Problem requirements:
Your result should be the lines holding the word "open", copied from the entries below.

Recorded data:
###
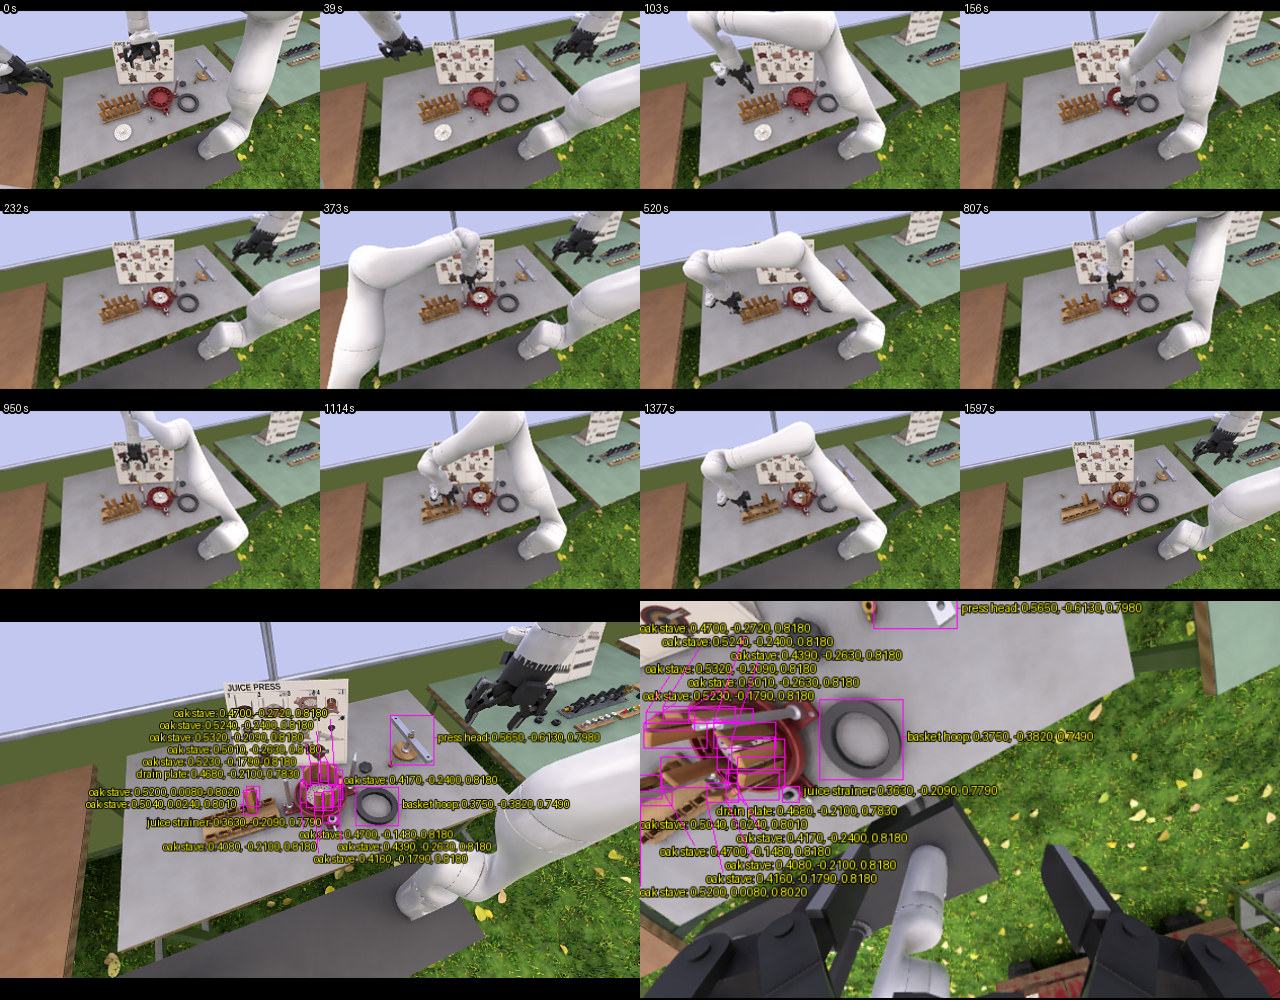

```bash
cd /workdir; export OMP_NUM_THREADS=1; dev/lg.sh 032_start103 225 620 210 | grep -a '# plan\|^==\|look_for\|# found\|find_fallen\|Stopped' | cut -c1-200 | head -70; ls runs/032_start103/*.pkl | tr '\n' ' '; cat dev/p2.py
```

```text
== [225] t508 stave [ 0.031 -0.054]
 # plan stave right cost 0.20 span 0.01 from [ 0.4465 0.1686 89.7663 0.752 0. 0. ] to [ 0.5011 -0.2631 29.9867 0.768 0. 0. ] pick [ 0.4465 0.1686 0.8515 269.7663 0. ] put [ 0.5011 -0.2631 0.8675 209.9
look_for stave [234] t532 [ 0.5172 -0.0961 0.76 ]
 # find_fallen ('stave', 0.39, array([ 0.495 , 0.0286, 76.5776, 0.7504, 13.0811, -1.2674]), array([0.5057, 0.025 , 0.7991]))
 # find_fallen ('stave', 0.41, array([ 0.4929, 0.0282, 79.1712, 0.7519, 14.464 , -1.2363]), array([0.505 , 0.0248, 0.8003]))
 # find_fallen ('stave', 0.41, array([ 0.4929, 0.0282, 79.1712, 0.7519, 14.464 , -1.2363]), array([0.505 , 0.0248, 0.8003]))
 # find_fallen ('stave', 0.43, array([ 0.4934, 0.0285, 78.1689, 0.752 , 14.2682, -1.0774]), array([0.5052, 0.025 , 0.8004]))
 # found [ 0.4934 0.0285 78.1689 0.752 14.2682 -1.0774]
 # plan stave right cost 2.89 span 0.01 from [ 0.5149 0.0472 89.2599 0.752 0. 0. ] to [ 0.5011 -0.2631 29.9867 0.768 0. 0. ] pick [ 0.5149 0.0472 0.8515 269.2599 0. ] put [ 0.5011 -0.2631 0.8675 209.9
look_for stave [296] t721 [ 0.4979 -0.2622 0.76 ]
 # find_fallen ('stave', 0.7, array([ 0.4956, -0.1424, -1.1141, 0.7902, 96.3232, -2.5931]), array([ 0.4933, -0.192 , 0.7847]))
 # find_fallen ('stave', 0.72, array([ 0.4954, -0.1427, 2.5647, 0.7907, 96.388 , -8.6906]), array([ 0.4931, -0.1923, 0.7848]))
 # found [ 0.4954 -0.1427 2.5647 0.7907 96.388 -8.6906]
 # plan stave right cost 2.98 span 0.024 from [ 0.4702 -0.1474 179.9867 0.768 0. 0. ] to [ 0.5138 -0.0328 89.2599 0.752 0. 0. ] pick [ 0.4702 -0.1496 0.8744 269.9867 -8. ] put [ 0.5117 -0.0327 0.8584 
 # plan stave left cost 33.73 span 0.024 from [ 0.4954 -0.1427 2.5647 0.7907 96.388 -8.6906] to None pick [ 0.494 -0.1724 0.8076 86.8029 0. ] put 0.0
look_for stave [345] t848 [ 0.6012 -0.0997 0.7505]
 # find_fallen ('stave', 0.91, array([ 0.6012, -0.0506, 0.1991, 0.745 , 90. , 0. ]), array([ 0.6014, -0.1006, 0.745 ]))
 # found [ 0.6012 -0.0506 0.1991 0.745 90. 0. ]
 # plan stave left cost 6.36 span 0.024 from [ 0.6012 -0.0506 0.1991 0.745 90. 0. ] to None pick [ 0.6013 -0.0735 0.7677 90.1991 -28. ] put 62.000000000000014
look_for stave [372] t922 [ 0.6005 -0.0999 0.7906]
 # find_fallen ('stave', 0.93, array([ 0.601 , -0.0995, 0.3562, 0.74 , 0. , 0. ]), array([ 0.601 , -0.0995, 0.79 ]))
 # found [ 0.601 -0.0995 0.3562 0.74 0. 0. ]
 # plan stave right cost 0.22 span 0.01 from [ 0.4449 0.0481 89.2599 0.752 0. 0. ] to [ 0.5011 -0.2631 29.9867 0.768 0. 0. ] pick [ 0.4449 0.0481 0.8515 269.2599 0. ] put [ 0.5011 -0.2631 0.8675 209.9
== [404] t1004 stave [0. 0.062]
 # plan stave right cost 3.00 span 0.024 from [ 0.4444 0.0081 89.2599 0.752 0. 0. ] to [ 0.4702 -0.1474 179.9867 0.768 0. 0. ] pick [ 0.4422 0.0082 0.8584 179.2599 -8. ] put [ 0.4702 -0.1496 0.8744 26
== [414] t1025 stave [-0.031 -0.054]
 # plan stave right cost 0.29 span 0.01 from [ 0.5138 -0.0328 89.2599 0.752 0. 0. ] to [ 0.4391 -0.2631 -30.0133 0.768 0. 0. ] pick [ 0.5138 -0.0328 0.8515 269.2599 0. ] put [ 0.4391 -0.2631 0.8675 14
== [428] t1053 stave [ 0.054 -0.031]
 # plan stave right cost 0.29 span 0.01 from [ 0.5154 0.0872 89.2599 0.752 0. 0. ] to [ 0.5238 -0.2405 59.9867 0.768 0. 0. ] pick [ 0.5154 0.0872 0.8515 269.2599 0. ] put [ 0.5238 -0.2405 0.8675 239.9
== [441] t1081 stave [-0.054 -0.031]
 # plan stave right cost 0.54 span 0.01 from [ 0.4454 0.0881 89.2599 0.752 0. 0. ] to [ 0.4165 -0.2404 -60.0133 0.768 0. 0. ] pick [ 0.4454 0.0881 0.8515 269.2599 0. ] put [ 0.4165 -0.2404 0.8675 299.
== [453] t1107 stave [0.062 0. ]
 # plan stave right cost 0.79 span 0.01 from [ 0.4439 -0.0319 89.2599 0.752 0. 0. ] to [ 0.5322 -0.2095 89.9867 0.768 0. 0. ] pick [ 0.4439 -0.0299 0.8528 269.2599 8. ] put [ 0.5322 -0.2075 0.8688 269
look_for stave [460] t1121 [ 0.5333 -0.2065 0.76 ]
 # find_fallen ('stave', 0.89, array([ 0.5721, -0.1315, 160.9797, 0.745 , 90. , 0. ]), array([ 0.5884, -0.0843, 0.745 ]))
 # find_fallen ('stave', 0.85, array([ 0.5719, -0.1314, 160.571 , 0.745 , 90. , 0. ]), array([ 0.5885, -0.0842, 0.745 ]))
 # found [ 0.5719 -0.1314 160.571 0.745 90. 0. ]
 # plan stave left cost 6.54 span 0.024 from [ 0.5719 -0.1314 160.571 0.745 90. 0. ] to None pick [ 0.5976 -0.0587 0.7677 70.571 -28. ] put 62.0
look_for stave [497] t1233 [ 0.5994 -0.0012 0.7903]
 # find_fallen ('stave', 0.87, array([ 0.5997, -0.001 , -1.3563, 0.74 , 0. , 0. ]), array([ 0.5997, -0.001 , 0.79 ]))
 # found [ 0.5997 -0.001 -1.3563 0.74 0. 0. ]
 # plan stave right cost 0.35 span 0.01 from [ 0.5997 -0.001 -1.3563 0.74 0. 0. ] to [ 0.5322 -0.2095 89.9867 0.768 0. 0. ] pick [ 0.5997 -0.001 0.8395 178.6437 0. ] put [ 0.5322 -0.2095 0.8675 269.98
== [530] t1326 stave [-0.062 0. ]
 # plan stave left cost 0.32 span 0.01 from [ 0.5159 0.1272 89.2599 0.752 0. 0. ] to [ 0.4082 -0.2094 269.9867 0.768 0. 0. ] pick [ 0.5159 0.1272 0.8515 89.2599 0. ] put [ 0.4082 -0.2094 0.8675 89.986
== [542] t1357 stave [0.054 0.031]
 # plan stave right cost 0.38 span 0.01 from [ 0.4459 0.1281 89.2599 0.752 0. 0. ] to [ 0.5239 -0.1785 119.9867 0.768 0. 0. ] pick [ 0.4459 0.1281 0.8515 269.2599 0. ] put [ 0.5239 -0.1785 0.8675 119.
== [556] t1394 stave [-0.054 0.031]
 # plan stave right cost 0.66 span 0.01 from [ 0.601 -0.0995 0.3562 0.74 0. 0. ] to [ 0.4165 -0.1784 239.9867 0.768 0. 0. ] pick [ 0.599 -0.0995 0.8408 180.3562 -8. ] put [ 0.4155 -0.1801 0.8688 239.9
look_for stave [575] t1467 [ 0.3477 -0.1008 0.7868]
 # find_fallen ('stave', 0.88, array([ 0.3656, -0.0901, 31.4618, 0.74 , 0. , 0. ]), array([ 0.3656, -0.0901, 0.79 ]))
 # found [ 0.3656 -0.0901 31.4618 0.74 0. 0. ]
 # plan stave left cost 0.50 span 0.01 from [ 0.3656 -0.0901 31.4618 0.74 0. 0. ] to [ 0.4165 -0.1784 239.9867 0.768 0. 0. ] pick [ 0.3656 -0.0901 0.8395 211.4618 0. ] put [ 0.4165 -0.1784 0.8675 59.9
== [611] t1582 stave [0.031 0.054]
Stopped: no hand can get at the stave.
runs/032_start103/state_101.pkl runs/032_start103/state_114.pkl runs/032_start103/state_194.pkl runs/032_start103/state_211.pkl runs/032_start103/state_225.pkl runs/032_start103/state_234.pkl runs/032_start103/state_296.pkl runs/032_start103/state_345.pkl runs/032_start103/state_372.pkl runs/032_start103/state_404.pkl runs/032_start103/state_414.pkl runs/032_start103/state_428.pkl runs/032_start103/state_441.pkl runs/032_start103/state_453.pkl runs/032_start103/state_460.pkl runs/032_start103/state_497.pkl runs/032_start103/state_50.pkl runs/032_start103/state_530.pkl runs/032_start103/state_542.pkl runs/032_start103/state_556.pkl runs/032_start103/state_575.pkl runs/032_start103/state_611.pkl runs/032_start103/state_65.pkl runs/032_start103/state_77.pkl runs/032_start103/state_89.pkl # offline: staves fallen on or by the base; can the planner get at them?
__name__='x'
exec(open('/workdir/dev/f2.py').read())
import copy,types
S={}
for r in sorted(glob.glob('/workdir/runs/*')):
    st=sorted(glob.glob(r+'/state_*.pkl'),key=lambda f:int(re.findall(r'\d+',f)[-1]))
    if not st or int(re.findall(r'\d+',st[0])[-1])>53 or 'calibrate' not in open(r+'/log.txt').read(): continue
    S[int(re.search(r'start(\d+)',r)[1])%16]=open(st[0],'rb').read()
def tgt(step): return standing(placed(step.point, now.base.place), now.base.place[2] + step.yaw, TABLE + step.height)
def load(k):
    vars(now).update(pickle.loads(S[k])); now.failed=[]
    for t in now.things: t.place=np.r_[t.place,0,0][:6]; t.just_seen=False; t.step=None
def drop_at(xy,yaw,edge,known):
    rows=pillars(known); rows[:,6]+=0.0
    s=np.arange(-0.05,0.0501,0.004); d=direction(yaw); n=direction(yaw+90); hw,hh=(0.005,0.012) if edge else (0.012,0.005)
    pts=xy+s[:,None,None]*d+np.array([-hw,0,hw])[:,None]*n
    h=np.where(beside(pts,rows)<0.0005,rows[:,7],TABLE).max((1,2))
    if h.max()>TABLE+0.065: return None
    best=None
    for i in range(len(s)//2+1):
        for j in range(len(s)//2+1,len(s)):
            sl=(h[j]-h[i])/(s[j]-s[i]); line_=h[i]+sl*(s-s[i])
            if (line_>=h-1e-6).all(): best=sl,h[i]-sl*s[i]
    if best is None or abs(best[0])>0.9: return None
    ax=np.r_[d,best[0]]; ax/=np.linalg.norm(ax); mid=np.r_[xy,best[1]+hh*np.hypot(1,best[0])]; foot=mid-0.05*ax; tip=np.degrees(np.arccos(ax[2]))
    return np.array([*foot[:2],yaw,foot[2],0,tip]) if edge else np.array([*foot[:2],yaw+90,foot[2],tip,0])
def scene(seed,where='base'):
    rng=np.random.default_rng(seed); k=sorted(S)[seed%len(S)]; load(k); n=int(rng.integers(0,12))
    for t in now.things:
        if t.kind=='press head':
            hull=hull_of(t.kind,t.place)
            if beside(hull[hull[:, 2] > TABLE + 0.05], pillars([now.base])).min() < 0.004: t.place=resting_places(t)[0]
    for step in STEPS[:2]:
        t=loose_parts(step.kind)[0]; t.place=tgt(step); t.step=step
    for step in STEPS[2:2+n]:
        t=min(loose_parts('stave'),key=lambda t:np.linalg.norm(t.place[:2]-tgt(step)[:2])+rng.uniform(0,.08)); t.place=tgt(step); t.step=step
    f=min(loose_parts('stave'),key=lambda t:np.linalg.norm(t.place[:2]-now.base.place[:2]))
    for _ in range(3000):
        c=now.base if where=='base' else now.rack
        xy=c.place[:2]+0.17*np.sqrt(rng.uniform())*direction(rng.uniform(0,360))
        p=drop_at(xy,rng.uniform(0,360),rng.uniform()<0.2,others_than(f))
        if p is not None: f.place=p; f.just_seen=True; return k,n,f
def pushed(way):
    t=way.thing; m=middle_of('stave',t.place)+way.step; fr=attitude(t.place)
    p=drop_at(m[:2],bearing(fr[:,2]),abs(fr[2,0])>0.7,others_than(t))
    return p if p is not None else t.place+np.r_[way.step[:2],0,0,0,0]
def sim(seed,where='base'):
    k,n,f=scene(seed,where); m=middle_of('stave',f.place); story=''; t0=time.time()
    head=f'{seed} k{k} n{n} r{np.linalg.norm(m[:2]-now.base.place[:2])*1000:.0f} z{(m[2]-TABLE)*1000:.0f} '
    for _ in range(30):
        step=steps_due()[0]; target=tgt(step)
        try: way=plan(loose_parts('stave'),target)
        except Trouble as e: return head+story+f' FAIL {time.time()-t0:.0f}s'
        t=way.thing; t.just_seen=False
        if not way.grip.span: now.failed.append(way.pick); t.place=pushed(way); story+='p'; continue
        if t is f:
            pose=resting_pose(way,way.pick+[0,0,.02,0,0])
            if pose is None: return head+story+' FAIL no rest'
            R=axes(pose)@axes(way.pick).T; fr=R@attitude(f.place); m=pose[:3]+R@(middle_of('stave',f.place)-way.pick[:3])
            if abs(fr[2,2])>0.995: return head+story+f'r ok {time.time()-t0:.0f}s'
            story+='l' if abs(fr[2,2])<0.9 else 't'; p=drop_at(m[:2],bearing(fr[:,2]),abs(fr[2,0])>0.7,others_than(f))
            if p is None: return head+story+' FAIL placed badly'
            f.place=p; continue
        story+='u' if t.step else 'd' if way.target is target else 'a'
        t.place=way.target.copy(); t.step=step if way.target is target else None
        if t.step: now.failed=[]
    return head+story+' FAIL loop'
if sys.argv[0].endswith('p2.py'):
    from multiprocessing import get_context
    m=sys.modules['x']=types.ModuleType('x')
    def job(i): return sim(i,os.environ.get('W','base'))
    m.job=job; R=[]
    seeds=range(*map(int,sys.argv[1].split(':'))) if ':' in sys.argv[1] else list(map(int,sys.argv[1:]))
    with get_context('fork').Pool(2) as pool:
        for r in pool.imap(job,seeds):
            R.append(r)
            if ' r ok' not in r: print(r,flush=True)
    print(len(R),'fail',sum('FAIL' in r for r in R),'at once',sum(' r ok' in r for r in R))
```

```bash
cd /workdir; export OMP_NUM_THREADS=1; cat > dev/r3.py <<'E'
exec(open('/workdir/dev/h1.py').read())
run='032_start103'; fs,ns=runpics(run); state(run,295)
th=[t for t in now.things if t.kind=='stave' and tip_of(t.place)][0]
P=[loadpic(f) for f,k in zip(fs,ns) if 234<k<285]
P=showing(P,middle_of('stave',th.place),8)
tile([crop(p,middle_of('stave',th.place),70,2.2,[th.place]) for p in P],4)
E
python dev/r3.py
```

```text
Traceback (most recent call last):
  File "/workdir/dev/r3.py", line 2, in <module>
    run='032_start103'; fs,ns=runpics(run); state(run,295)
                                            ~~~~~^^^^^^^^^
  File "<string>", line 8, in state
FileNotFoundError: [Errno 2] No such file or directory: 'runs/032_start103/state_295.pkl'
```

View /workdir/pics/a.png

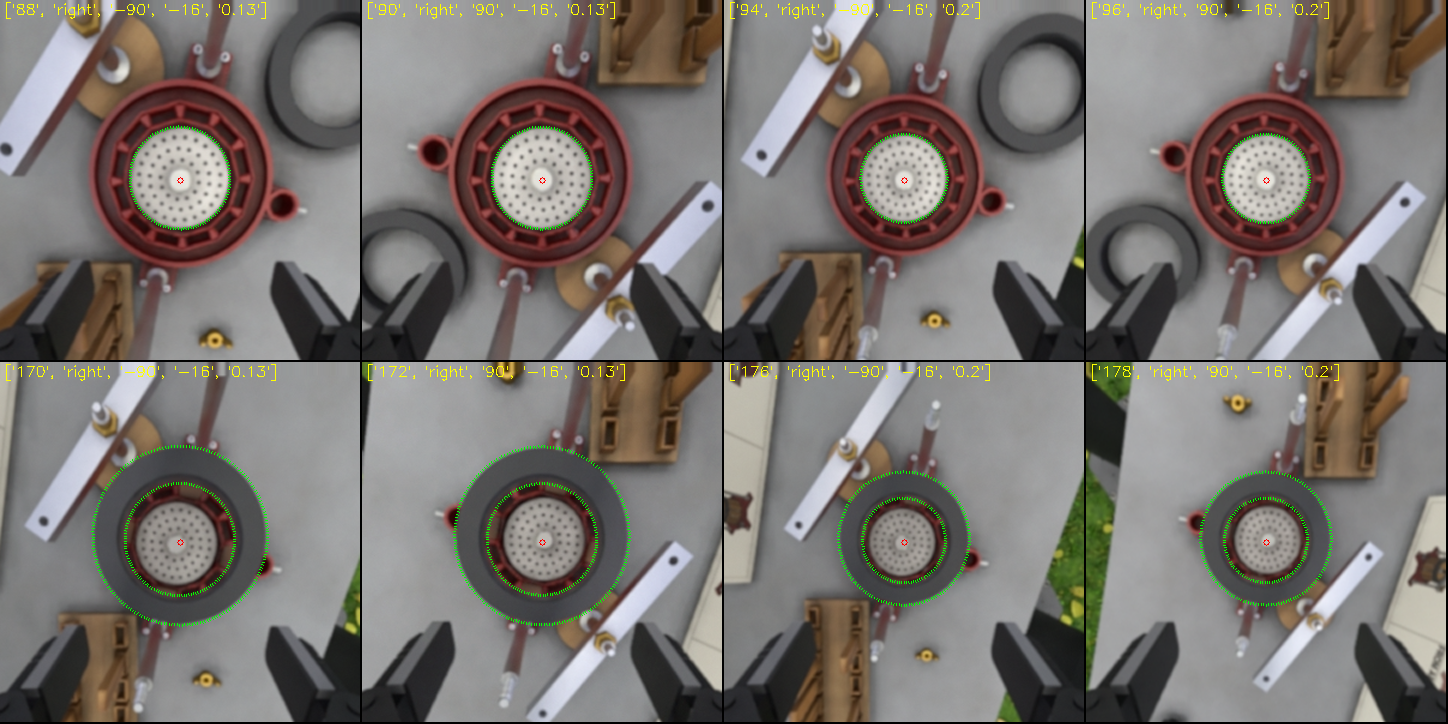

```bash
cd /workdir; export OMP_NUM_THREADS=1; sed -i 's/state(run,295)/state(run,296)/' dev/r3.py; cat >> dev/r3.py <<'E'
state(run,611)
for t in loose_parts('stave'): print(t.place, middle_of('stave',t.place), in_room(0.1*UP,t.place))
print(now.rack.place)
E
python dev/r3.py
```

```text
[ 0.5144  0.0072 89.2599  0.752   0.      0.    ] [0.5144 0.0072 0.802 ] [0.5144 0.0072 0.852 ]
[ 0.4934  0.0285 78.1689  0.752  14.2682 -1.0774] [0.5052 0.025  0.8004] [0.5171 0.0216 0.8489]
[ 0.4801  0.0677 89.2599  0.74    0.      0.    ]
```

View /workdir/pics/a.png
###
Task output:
exec(open('/workdir/dev/f2.py').read())
    if not st or int(re.findall(r'\d+',st[0])[-1])>53 or 'calibrate' not in open(r+'/log.txt').read(): continue
    S[int(re.search(r'start(\d+)',r)[1])%16]=open(st[0],'rb').read()
exec(open('/workdir/dev/h1.py').read())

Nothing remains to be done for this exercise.